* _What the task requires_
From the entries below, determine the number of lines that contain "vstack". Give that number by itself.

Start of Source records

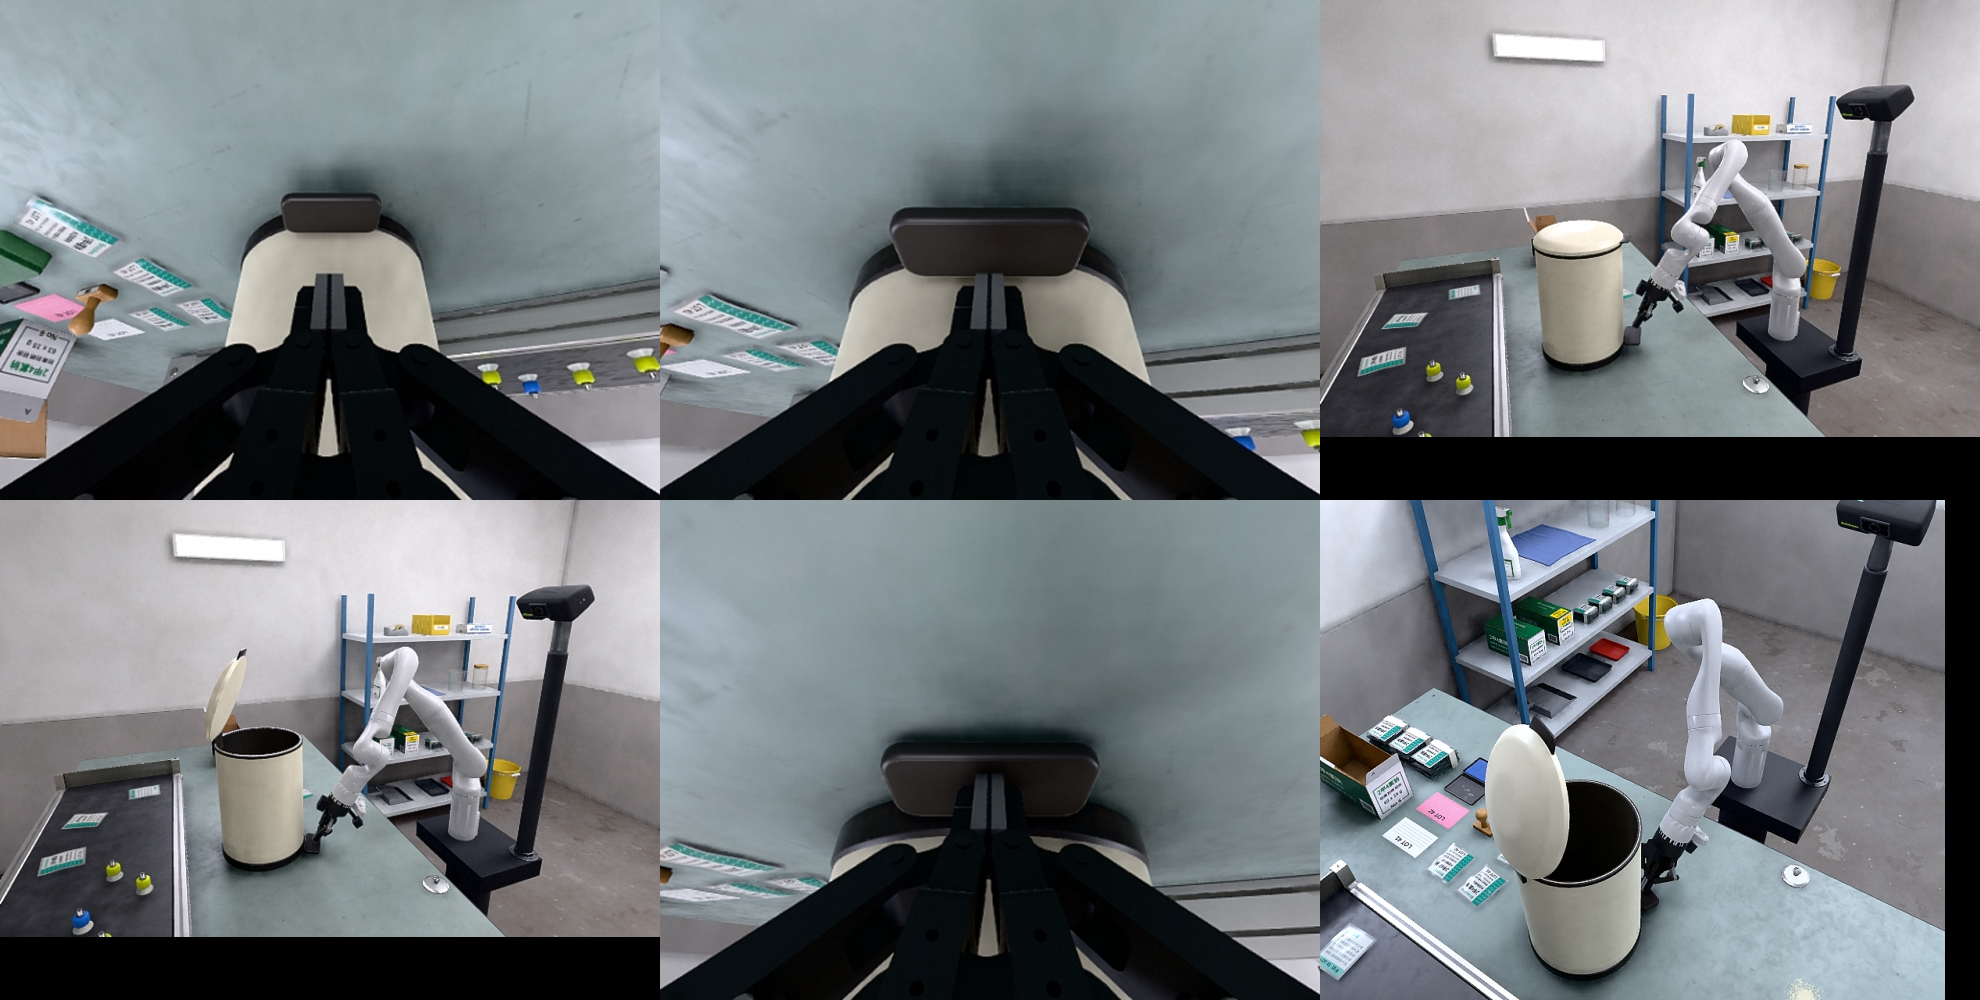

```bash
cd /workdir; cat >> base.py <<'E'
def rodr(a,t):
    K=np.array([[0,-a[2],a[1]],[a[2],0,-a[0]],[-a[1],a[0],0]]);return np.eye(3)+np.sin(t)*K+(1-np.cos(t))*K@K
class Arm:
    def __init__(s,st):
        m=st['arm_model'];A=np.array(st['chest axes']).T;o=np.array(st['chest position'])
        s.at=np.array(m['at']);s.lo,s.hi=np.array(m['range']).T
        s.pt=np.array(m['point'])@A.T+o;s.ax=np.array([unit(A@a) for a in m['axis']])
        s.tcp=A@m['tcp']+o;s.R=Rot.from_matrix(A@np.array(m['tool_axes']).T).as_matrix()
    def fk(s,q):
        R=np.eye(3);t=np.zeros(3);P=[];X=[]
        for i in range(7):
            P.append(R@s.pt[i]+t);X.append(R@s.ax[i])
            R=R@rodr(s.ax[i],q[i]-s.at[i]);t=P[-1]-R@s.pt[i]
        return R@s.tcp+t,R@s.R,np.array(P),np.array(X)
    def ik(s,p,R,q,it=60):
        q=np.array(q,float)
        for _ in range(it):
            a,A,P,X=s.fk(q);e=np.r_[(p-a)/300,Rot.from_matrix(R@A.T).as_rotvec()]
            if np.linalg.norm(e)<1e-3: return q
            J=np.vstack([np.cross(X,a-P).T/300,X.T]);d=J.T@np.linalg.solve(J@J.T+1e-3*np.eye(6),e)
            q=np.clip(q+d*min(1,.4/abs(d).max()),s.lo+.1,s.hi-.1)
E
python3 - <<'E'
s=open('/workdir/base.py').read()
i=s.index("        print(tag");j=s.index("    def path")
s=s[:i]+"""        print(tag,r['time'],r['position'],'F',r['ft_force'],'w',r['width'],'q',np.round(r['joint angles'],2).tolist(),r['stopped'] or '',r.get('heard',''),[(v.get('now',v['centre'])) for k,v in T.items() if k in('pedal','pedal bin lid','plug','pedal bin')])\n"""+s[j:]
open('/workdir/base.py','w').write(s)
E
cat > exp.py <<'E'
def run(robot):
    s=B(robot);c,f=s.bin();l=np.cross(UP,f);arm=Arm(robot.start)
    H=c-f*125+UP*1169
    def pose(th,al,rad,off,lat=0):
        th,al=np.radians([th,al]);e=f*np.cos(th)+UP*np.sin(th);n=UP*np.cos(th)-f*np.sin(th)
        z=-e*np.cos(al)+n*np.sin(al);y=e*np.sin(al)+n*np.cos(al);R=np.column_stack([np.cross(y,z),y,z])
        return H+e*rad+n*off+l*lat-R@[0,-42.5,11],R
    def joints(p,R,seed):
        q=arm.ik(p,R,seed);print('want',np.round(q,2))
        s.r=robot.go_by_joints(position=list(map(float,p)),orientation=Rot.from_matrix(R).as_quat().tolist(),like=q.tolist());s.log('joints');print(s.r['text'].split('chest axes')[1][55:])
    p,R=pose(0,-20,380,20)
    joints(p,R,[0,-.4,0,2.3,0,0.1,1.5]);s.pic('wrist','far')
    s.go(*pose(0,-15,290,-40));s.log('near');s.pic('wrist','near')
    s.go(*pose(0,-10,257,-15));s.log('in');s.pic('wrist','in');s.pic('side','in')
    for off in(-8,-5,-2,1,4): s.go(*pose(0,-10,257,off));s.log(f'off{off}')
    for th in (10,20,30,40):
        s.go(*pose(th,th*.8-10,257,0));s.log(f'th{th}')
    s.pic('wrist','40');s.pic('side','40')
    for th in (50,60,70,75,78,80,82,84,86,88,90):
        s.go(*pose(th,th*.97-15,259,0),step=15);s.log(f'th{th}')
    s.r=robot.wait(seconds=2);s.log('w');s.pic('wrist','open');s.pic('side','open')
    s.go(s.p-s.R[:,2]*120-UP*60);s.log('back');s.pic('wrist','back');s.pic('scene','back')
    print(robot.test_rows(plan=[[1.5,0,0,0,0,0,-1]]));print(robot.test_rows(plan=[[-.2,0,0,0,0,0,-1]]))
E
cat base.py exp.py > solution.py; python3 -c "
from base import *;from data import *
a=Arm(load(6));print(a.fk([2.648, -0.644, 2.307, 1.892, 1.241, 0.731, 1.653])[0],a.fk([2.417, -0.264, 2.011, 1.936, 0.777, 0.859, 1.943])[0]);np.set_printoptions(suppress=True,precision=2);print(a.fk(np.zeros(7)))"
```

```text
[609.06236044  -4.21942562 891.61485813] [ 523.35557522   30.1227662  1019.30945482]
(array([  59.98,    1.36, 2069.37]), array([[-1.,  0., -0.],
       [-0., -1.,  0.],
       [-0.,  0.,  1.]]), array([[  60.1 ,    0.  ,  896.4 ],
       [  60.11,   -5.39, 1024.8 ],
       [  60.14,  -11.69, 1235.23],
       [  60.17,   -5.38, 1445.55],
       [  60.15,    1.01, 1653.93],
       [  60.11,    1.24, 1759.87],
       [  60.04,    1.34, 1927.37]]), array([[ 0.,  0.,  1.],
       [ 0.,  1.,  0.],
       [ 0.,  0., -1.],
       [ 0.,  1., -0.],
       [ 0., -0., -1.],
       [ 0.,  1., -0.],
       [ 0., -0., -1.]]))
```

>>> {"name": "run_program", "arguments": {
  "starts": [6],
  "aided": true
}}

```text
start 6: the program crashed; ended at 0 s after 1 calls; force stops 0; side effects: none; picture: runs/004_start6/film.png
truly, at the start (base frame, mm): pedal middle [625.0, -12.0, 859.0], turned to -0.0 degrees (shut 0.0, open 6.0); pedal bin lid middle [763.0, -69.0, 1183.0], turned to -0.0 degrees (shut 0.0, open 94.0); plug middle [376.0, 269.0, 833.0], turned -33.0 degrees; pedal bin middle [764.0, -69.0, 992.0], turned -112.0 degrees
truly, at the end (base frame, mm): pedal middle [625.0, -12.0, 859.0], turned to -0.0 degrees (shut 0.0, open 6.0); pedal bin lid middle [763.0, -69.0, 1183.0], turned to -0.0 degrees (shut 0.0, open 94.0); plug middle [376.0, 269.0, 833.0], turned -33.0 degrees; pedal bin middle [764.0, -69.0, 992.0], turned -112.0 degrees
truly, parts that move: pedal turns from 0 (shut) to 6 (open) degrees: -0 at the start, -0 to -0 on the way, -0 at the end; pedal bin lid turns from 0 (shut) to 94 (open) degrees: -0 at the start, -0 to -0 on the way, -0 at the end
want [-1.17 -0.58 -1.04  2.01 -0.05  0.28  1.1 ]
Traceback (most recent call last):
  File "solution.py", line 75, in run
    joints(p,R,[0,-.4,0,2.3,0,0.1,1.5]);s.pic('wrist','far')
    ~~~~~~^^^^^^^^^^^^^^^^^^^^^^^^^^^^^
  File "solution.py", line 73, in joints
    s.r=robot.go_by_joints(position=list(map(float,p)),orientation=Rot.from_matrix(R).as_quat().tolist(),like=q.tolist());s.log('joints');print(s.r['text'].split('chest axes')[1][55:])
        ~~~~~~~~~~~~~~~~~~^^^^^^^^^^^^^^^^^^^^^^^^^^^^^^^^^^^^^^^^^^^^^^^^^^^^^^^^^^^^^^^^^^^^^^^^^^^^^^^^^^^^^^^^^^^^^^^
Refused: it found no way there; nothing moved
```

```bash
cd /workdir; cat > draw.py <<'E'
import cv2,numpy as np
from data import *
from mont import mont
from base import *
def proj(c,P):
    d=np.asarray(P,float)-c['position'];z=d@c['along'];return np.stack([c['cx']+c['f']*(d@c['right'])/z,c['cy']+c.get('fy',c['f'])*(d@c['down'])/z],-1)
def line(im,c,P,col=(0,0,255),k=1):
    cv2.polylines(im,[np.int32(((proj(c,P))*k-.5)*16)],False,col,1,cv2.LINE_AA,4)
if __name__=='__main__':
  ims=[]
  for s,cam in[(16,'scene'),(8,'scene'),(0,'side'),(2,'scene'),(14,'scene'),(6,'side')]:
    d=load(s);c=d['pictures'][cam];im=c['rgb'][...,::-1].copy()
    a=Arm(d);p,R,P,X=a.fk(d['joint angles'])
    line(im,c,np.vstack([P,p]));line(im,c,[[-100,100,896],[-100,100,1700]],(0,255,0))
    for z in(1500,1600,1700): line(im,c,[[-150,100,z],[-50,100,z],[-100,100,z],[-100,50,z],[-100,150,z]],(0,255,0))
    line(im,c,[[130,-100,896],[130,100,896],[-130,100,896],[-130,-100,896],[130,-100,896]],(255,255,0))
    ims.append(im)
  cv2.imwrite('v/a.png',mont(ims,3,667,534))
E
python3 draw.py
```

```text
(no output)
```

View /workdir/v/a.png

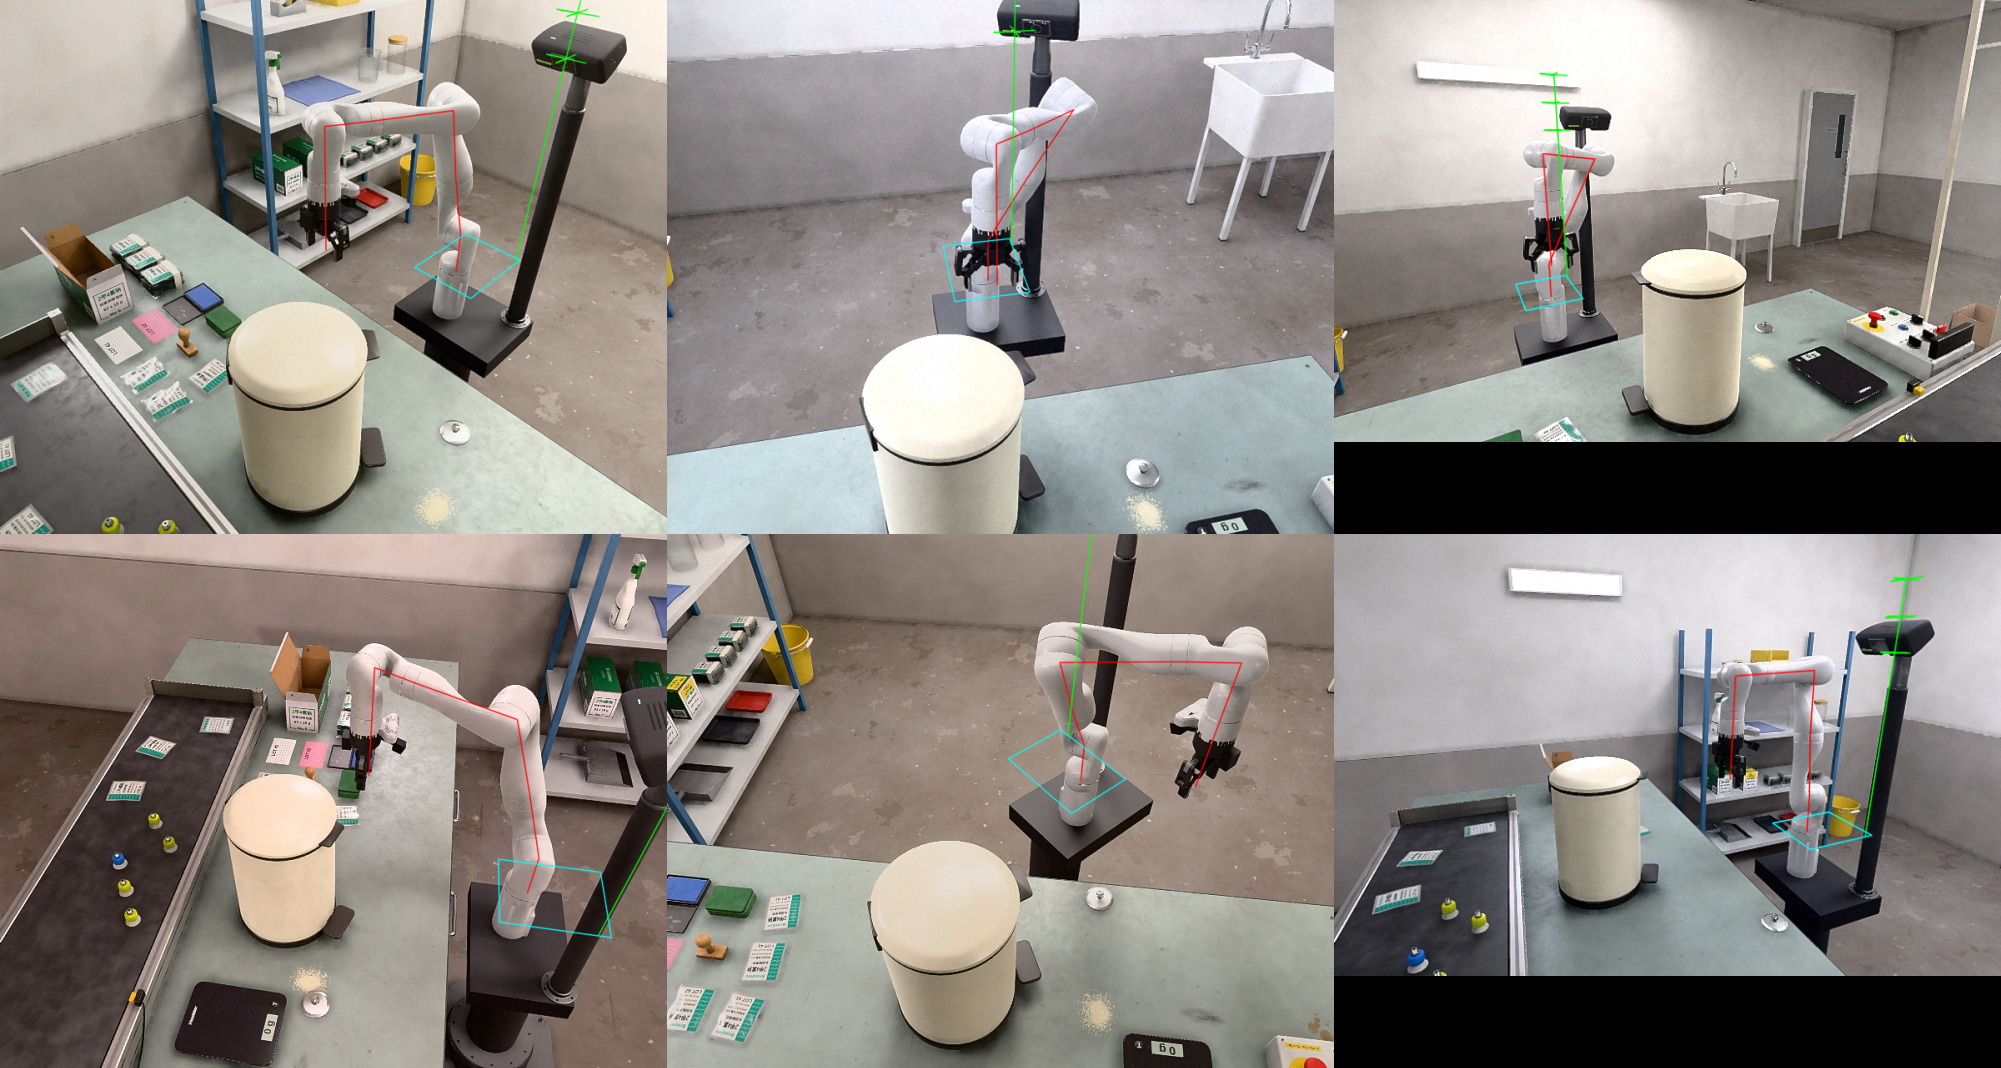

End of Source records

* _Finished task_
2